Utah Republican Party Vice-Chair Testifies in Favor of Instant Runoff Voting

On July 19, Lowell Nelson, vice-chair of the Utah Republican Party, testified in favor of Instant Runoff Voting. He was testifying to a legislative committee which is meeting, even though the legislature is not in session. See this story. Nelson suggested the system would be useful in both partisan primaries, and general elections, for state and federal office.

Scholarly Journal Publishes Article on How California Would be Changed if it Used Proportional Representation

Political science professor Michael S. Latner and Kyle Roach have an article in the California Journal of Politics and Policy titled, “Mapping the Consequences of Electoral Reform”, which can be seen at this link. It sets forth the likely consequences if California used proportional representation for the lower house of its legislature, using sixteen 5-member districts. Thanks to Rob Richie for the link.

New Hampshire Secretary of State Agrees that Party Petition May be Circulated in Odd Years

On July 18, the New Hampshire Secretary of State’s office informed the New Hampshire Libertarian Party that it is free to start circulating the party petition at any time. The party petition for 2012 requires 13,698 valid signatures by August 8, 2012. This is a difficult petition drive in a low-population state, and is made more difficult by the state’s policy of only allowing one signature per petition sheet. The procedure has existed since 1996 and has only been used once, by the Libertarian Party in 2000.

However, using the party petition procedure has great advantages. The state will give a party column to any group that completes the party petition. But if unqualified parties use the easier independent procedure, all their nominees are squeezed into the “Other Candidates” column, although they do get a party label in small print next to the name of each nominee. Another big advantage is that the new party that successfully completes the party petition is then free to nominate for as many partisan offices as it wishes, without separate candidate petitions.
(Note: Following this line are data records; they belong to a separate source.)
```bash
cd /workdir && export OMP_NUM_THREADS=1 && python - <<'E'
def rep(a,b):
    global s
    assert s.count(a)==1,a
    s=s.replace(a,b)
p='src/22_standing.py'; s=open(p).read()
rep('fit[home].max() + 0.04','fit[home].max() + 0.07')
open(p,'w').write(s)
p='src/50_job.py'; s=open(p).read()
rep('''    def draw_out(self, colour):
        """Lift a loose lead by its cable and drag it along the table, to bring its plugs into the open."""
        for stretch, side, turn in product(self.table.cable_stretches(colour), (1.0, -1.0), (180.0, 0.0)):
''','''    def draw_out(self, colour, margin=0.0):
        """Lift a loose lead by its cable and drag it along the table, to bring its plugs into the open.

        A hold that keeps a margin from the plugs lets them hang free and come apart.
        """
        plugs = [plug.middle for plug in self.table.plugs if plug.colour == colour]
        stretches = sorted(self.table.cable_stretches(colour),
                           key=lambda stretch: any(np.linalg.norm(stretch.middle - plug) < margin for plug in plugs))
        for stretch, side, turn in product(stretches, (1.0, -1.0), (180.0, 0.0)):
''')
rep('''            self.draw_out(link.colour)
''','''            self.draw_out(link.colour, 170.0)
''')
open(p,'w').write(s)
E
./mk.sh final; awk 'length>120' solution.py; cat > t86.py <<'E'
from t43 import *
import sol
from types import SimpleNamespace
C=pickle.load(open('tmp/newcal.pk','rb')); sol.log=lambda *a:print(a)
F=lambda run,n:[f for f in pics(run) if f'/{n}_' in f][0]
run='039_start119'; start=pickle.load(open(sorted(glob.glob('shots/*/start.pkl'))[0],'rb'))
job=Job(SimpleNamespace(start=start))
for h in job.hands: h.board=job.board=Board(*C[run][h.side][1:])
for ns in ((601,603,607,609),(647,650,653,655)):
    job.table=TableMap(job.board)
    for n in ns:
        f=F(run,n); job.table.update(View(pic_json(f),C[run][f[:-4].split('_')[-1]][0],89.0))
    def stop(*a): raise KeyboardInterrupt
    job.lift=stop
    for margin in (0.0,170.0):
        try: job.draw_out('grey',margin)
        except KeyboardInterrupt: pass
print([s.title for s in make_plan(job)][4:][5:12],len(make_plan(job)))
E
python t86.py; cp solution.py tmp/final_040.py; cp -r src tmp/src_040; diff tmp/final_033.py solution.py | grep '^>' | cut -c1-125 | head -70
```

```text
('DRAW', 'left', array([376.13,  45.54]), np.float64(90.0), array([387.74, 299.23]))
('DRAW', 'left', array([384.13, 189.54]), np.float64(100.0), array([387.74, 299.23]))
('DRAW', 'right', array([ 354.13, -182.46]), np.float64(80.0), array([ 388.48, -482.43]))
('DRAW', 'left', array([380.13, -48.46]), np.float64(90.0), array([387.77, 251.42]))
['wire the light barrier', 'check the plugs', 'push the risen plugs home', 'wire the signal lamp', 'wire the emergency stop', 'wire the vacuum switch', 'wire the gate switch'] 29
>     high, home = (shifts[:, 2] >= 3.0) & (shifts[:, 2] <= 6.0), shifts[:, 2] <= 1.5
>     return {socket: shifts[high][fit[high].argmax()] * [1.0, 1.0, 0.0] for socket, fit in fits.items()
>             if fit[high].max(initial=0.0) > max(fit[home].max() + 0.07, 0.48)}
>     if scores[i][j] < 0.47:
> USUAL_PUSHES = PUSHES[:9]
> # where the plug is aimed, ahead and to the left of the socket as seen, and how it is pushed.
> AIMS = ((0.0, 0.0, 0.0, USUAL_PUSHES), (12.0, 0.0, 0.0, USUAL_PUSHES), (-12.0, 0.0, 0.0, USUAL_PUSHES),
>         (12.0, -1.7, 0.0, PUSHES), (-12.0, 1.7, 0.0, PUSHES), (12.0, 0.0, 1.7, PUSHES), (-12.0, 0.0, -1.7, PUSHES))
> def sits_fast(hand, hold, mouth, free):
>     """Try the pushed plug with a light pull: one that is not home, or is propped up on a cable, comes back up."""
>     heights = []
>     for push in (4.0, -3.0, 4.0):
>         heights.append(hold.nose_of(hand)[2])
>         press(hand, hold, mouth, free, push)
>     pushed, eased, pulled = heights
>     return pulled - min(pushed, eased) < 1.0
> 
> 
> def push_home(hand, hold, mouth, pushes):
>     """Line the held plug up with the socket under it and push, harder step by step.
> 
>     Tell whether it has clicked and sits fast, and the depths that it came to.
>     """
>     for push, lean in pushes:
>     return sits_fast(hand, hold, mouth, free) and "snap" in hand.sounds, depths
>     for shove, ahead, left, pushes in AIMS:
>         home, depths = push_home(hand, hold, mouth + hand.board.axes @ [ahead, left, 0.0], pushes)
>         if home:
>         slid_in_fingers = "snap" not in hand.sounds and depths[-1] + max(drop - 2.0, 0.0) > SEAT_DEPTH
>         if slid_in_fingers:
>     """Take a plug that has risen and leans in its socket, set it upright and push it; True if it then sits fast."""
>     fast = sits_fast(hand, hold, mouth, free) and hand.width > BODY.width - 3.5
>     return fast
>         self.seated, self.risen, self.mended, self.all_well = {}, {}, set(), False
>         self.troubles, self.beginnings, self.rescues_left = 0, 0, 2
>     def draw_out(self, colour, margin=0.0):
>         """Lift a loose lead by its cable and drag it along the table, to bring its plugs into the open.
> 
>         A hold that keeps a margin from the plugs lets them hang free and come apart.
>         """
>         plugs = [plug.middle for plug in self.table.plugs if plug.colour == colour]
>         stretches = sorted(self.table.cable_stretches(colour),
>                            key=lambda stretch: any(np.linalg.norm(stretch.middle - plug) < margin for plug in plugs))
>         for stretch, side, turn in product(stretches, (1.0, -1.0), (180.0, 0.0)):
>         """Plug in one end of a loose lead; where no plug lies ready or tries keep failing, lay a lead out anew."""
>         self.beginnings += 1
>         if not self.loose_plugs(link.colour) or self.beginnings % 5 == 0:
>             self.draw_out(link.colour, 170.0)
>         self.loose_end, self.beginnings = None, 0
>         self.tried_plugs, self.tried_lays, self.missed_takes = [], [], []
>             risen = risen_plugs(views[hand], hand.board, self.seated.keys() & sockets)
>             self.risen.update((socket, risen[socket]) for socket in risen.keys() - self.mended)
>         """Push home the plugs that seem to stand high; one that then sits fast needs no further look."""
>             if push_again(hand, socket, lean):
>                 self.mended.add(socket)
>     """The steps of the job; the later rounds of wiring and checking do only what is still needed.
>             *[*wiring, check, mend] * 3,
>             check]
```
And, if the party petition is completed fairly early in the process, the group is free to participate in any special legislative elections that may occur, without a separate petition.

Until the July 18 ruling was issued, the Secretary of State had been mulling over the idea that the party petition may not be circulated until January 1 of the election year. A law passed in 2009 does not permit independent candidate petitions to be circulated until January 1 of an election year. The Secretary of State had thought perhaps the same principle should apply to the party petition, although there is no statutory language supporting that restrictive position. Also, in 2009, a U.S. District Court in Rhode Island had ruled that it is unconstitutional to forbid groups from circulating a party petition in odd years, and in 2001 a U.S. District Court in Arkansas had made a similar ruling. Thanks to Gary Sinawski for the news.

Tennessee Constitution Party and Green Party File New Ballot Access Lawsuit

On July 19, the Green Party of Tennessee, and the Constitution Party of Tennessee, jointly filed a new lawsuit in federal court, alleging that the new ballot access law passed this year is just as unconstitutional as the old one. As reported previously, in September 2010 the old law was held unconstitutional. In response, the 2011 session of the legislature deleted the language on the petition saying the signers are members, and moved the petition deadline from March to April. The case is Green Party of Tennessee et al v Hargett, middle district, 3:11-cv-00692. Here is the complaint.

New Florida Ballot Access Law, Although Still Horrible, Is Not as Bad as Reported Earlier

Ballot Access News erred when it reported that the new Florida ballot access law for minor party presidential candidates requires a petition signed by 4% of the last presidential vote, unless the minor party is recognized by the Federal Election Commission. The bill was amended on the day before it passed the legislature, so that parties not recognized by the FEC as national committees need a petition of 1% of the number of registered voters. The 4% provision was deleted by that last-minute amendment. BAN regrets the error. Thanks to Dan Winslow for this news.

Although the law is not as bad as had been reported, it still seems obviously unconstitutional. The Florida Constitution says, “The requirements for … a candidate of a minor party for placement of the candidate’s name on the ballot shall be no greater than the requirements for a candidate of the party having the largest number of registered voters.” The new law requires new parties (new parties can never be recognized by the FEC) in 2012 to submit 112,174 valid signatures, whereas the Democratic Party (the Florida party with the most registered voters) need not do anything to place its presidential nominee on the ballot except certify a list of presidential elector candidates, and the names of the Presidential and Vice-Presidential candidates they are pledged to, to the Secretary of State.

Furthermore, the petition is due July 15, months before the two major parties will be formally choosing their presidential tickets. The 2012 Democratic national convention is in September 2012.